L’ail contient de nombreux composés organo-sulfurés. L’un d’entre eux, la 1,2-vinyldithiine (1,2-DT), est une molécule lipophile résultant de la dégradation de l’allicine et que l’on trouve principalement dans les préparations à base d’ail écrasé macéré dans de l’huile. Peu de données existent sur la 1,2-DT. Outre le fait qu’elle présente des propriétés antioxydantes, la vinyldithiine pourrait avoir d’autres implications, notamment dans le traitement de l’obésité.

Comment se forme le tissu adipeux?

La prévalence de l’obésité est en constante augmentation et constitue l’une des principales causes de mort prématurée dans les pays industrialisés et les sociétés émergentes.

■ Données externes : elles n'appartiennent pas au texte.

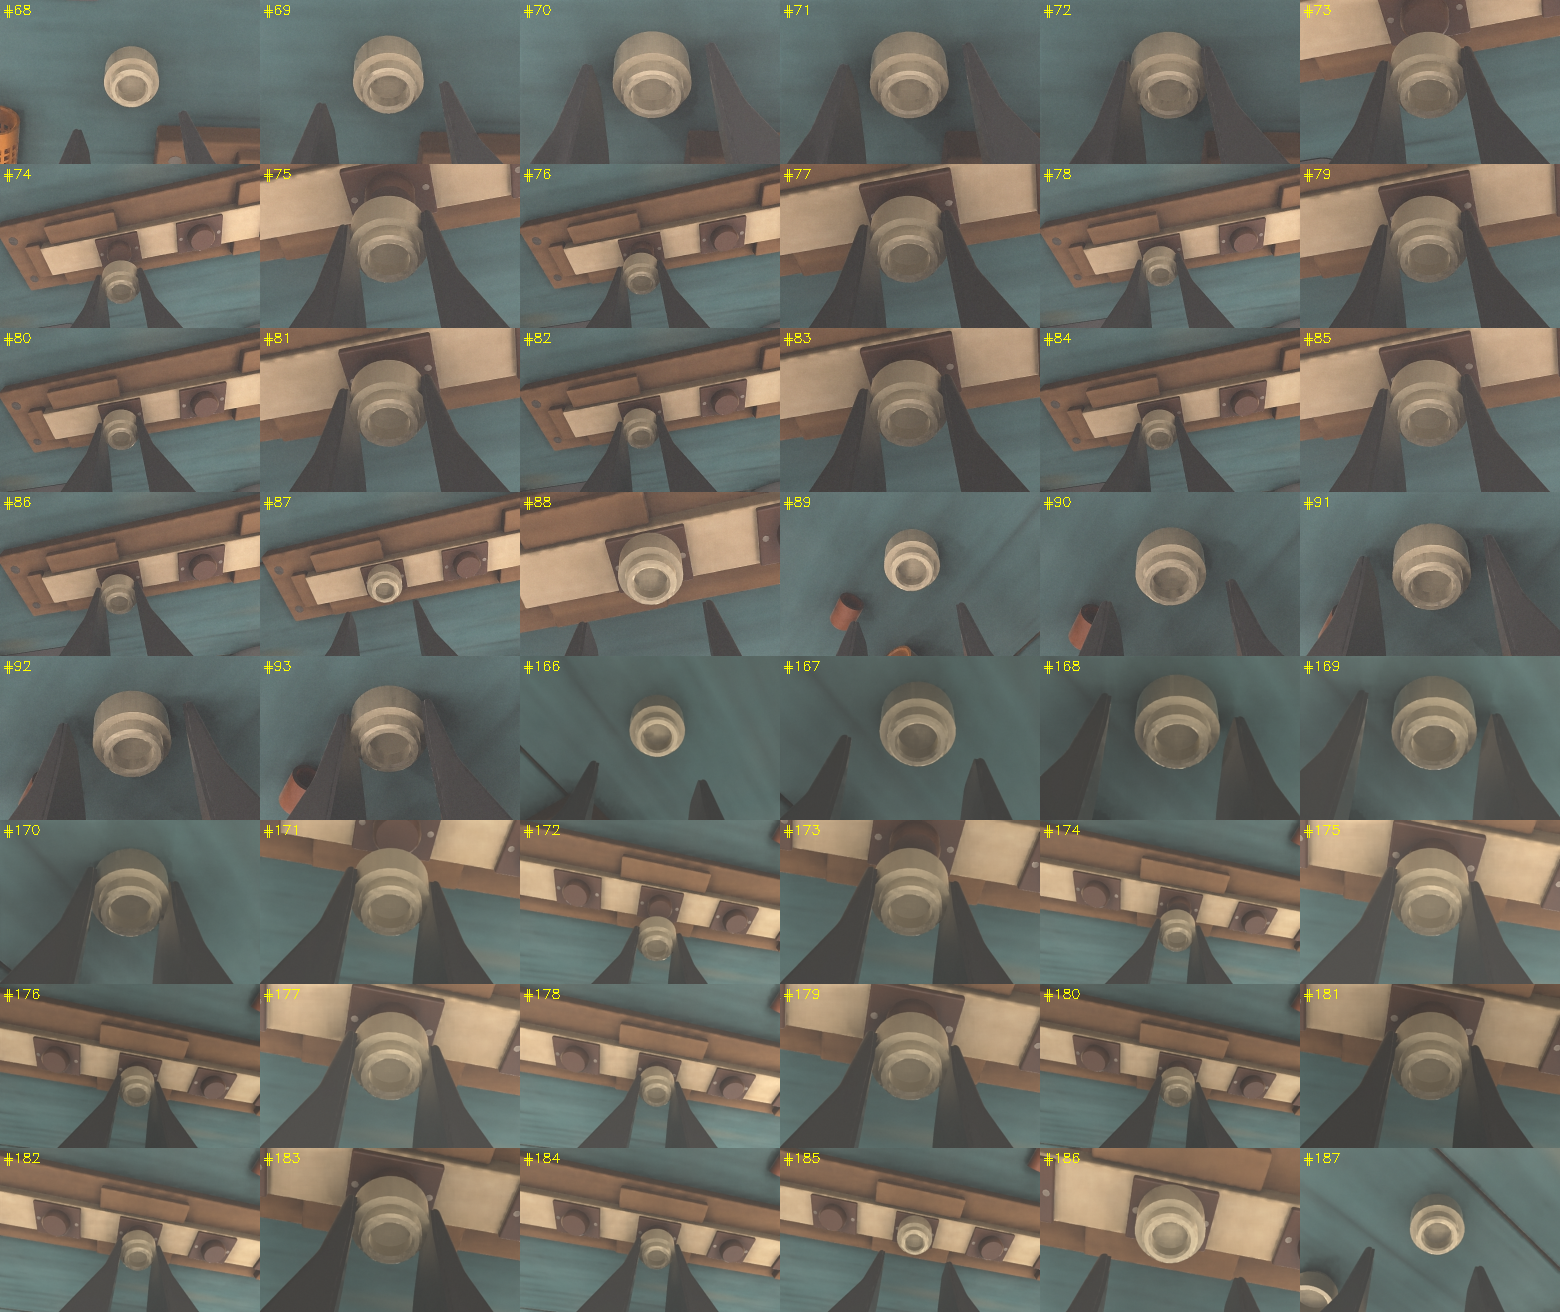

Elle est considérée comme un facteur de risque dans le développement de troubles métaboliques et cardiovasculaires, y compris la dyslipidémie, l’insulino-résistance et l’athérosclérose.

La modulation de l’expansion de la masse grasse est donc une priorité. Dans ce contexte, la différenciation adipocytaire et l’adipogenèse sont des processus essentiels dans le développement du tissu adipeux au cours de la vie et par conséquent, dans le développement de l’obésité.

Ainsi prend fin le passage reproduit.